Frank Yparraguirre tells us that the old pumper that was originally a part of the Gardnerville Fire Department was purchased in 1897, and he assumes that the fire bell which was brought in from Virginia City was purchased about that time also. The first fire house still stands near the ball park in Gardnerville. Fire sirens were unheard of at that time, and the bell was the means of summoning all volunteers to duty. The old bell now has a place of honor above the entrance to the new Gardnerville Fire Station.
The Minden Volunteer Fire Department was organized in 1912 with William Wennhold as fire chief. A large bell from a Carson Valley farm was used by the volunteers for many years. The Minden Fire Department became the Douglas County Fire Department in 1927. In February of this year, the Department celebrated its 50th anniversary, and the bell was used for the last time. Now it is a pleasure to see and hear it when it is part of the department’s entry in the annual Carson Valley Days parade. {Note, this story was written in 1977}
During the first four or five decades of this century before farm work became as mechanized as it is today, a dinner bell topped a post or building near the kitchen on most farms and ranches in the Valley. It was the cook’s means of saying, “Come and get it!” to hungry hay hands, threshing crews, and all farm hands in general.
If you happened to live in or near Gardnerville, you heard the farm bells in the area-the Settelmeyers, the Parks, the Jacobsens, the Lampes, Hellwinkles, and others. If you lived on the south end of the Valley, there were the bells on the Dressler, Gansberg, Bassman, Scossa, and other farms. Near Centerville you heard the Heise, Leo Springmeyer, Christensen bells, and more. In and around Minden were the bells on the Dangberg ranches at Buckeye, the Sheep Camp, and Klauber ranches. The bell on the Dreyer ranch was probably in use when Hank Martin operated the ranch long before 1900.
The bell on the Duane Mack ranch, which still hangs above the cook house, was formerly the bell used at the little green school house in Minden 60 and more years ago.
Chinese cooks who were employed on most of the larger ranches were very punctual in ringing their bells at exactly 6 a.m., 12 noon, and 6 p.m.-so punctual in fact that one could safely set a watch or clock to their timing.
The ringing of so many bells at one time also provided a musical background for a medley of all the howling dogs in the neighborhood.
Dinner bells were also used to call guests to the plush dining rooms at the Raycraft Hotel in Genoa, Walley Hot Springs, and the Ritchford Hotel in Gardnerville. Most other hotels used gongs to assemble their guests.
As if to say “Folks, gather round, here I come,” the handsome brass bell atop the steam engine on the V & T proudly announced the arrival of the train in Minden each morning at 11 a.m. Needless to say, there were always “folks” on hand for that greeting.
On the farm, whether the dairy herd was grazing in a meadow or resting in the shade of willow trees along the banks of a stream, there was never any problem in finding old Bossy and the rest of the herd.
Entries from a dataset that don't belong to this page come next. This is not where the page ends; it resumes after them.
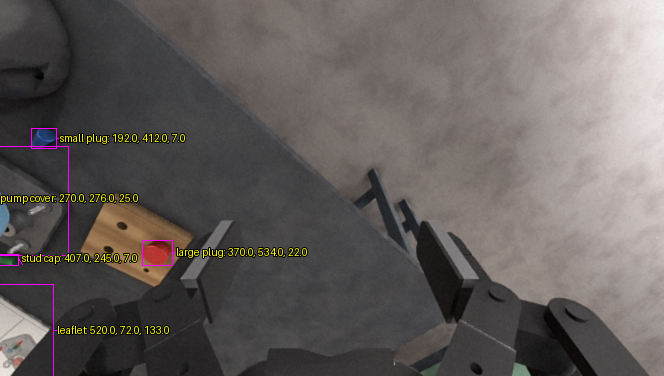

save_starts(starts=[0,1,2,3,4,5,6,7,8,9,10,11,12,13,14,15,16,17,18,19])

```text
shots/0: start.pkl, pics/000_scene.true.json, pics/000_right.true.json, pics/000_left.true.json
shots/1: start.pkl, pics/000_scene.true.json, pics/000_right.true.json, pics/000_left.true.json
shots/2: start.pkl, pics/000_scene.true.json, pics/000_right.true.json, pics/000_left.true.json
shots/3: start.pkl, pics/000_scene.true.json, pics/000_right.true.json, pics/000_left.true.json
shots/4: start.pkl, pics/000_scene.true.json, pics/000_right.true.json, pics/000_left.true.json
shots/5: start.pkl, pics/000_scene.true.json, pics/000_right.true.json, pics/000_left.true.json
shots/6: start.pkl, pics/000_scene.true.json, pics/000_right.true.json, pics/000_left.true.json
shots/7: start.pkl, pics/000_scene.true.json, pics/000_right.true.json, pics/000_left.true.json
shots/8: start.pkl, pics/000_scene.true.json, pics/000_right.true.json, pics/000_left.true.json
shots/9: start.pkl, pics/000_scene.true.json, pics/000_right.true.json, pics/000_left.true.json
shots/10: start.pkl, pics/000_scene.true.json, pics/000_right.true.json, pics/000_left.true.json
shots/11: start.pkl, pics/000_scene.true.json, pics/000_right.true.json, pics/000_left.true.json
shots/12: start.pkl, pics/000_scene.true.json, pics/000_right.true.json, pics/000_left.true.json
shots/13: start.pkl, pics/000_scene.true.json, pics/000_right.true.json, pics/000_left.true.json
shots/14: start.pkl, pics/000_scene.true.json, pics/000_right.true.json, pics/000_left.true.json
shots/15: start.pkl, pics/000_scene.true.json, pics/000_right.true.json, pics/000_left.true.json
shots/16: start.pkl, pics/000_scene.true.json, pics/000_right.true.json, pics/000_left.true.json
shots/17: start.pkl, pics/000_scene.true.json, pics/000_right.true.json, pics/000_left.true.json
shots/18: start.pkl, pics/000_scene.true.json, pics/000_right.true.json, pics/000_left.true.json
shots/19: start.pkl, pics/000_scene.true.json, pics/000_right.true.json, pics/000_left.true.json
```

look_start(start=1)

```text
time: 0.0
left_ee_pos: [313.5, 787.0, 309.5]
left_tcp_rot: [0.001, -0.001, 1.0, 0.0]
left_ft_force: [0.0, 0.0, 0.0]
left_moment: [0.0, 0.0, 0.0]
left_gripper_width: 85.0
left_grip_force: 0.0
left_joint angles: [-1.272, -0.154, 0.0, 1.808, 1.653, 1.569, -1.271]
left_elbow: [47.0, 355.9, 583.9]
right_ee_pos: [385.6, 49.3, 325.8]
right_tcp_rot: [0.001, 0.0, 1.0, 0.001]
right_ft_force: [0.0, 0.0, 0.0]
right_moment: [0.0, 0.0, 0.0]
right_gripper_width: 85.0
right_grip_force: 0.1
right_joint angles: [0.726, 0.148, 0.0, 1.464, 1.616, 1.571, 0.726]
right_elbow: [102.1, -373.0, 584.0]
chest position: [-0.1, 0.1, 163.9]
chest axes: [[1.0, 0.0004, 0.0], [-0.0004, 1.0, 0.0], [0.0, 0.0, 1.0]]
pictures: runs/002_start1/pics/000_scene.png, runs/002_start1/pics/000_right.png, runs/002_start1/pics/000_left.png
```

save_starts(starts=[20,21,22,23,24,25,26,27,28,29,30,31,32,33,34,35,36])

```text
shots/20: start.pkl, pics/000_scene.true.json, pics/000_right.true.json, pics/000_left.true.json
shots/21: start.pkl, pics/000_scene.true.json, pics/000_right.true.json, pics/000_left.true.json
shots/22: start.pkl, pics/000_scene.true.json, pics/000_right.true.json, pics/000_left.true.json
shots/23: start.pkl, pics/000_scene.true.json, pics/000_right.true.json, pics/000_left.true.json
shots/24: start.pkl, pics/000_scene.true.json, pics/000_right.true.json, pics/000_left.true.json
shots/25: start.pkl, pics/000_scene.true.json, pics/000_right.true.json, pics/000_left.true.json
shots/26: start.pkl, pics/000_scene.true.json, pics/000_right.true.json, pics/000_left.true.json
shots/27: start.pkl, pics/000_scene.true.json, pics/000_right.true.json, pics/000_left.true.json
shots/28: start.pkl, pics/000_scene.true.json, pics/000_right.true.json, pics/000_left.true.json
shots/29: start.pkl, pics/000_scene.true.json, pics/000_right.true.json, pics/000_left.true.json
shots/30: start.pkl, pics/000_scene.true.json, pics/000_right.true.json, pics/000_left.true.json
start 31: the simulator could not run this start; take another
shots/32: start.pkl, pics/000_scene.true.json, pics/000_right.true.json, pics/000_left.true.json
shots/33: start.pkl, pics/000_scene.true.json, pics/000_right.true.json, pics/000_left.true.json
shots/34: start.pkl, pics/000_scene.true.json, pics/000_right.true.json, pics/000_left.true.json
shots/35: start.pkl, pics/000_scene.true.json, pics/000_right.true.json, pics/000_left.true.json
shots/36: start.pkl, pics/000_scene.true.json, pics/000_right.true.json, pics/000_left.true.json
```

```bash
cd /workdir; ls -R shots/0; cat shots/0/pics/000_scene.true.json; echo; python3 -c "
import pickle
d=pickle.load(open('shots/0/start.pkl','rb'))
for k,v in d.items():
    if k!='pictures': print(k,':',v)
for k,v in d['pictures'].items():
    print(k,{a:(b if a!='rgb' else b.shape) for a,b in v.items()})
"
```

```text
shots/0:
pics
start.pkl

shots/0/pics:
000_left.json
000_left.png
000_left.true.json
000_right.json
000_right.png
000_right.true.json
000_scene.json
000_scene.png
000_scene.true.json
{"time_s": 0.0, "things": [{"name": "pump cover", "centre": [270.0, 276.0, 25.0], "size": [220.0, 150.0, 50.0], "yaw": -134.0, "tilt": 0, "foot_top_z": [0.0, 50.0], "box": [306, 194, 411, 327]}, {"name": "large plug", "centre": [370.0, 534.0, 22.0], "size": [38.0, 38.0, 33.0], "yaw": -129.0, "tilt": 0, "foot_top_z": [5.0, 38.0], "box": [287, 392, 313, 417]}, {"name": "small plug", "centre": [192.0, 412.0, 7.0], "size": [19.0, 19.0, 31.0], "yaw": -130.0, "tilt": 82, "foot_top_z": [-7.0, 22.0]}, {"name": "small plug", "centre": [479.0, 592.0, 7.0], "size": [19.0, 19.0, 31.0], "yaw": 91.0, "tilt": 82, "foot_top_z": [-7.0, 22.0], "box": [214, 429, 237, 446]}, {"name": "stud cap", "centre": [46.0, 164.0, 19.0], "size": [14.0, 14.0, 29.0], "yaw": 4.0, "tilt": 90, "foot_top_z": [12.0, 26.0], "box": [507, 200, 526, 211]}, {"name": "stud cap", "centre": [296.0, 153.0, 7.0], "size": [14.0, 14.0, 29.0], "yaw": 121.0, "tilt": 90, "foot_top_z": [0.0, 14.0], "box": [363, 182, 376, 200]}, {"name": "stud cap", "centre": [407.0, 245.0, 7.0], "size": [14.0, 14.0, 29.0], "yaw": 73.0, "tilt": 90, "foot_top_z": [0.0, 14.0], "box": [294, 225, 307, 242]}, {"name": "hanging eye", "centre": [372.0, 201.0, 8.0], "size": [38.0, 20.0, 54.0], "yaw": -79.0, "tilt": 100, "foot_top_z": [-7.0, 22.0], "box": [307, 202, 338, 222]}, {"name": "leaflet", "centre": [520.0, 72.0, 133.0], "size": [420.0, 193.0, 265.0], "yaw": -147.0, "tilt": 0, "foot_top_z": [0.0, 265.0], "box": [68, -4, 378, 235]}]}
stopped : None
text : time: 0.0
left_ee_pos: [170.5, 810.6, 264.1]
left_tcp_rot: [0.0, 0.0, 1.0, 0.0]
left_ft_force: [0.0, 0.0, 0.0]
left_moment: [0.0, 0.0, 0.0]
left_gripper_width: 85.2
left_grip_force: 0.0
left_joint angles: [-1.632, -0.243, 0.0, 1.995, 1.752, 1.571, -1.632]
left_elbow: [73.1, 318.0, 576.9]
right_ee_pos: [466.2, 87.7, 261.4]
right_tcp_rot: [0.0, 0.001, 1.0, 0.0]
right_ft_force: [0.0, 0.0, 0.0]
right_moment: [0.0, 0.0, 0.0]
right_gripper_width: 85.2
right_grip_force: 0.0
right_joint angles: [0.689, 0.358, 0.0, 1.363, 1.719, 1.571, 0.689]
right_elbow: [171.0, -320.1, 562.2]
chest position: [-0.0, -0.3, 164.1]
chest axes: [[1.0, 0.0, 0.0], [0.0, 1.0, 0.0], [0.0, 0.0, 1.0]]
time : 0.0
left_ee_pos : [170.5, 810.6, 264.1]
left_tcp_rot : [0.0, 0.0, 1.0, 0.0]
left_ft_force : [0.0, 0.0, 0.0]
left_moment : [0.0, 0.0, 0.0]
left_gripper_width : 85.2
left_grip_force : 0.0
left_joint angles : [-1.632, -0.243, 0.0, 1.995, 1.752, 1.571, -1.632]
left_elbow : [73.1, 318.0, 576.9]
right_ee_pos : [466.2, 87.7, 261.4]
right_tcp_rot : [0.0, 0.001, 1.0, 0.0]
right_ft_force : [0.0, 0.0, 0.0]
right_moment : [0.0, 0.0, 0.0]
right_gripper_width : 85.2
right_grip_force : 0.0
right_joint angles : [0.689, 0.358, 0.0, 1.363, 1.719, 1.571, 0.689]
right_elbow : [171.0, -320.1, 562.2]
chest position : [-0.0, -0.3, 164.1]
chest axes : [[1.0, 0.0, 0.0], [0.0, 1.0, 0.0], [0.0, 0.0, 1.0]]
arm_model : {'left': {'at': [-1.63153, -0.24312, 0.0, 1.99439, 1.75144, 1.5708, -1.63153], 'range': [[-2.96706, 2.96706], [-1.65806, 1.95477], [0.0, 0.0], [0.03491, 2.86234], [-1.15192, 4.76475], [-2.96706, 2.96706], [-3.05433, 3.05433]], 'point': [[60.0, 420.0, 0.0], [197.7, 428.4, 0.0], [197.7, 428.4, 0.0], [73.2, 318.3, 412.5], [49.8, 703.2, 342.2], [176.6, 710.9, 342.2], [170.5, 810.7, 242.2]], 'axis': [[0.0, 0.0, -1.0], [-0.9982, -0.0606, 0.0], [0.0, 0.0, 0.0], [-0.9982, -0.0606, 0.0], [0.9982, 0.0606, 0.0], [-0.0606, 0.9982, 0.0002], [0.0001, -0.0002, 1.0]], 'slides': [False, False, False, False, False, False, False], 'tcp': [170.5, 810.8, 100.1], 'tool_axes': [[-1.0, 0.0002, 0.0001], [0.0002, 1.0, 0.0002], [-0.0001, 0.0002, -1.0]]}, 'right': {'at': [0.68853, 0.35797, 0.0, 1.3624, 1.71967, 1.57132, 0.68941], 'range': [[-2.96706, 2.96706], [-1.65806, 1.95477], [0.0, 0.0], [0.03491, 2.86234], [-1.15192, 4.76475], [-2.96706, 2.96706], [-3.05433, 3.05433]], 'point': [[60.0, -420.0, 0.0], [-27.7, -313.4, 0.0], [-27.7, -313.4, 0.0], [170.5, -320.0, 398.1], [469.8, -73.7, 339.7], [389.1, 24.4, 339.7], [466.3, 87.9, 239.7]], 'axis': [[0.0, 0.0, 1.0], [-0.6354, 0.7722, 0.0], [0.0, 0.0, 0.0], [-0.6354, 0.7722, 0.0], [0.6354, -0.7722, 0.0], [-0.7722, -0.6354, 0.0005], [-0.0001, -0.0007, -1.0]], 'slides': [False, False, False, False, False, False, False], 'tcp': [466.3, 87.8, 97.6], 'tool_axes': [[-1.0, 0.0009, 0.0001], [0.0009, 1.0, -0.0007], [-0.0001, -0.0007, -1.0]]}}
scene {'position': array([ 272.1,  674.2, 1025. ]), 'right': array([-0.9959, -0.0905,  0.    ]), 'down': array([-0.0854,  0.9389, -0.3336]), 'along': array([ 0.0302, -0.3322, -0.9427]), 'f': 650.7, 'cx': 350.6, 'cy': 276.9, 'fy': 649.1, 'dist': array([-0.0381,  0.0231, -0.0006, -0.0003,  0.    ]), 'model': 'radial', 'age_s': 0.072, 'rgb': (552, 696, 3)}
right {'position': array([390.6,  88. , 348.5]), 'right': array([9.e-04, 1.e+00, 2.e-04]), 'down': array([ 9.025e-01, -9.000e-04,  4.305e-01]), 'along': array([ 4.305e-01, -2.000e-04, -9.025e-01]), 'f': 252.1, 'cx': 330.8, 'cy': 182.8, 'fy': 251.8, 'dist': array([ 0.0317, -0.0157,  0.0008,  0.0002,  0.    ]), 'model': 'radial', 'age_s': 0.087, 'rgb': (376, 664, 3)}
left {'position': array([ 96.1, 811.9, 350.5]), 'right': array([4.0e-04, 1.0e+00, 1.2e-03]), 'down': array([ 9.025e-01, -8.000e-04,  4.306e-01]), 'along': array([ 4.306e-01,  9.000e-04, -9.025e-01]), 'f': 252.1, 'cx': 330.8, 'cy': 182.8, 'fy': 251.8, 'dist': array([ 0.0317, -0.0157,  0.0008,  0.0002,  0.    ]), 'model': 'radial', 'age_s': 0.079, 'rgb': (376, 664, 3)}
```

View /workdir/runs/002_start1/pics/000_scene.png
A copper bell usually dangled from a strap around the neck of Bossy, and she led the herd along the narrow cow path to the barn for the evening milking.
A band of sheep, many with bells about their necks, and a burro with a larger bell to lead them, has always been a pleasant sight, scattered in the sagebrush or just feeding on an alfalfa field.
There were bells and bells and bells, from those on the collars of the ten to twenty horse or mule teams going back and forth to the early mining and lumber camps, to the little round door bells that needed just half a twist to tell the folks inside you were waiting on the door step.
Then last but not least, there are those of us who can pleasantly recall the jingling sleigh bells on old Dobbin as he deftly glided the sleigh runners across the snow while we snuggled under the lap robe on a cold, crisp winter day and enjoyed the tinkling of the sleigh bells.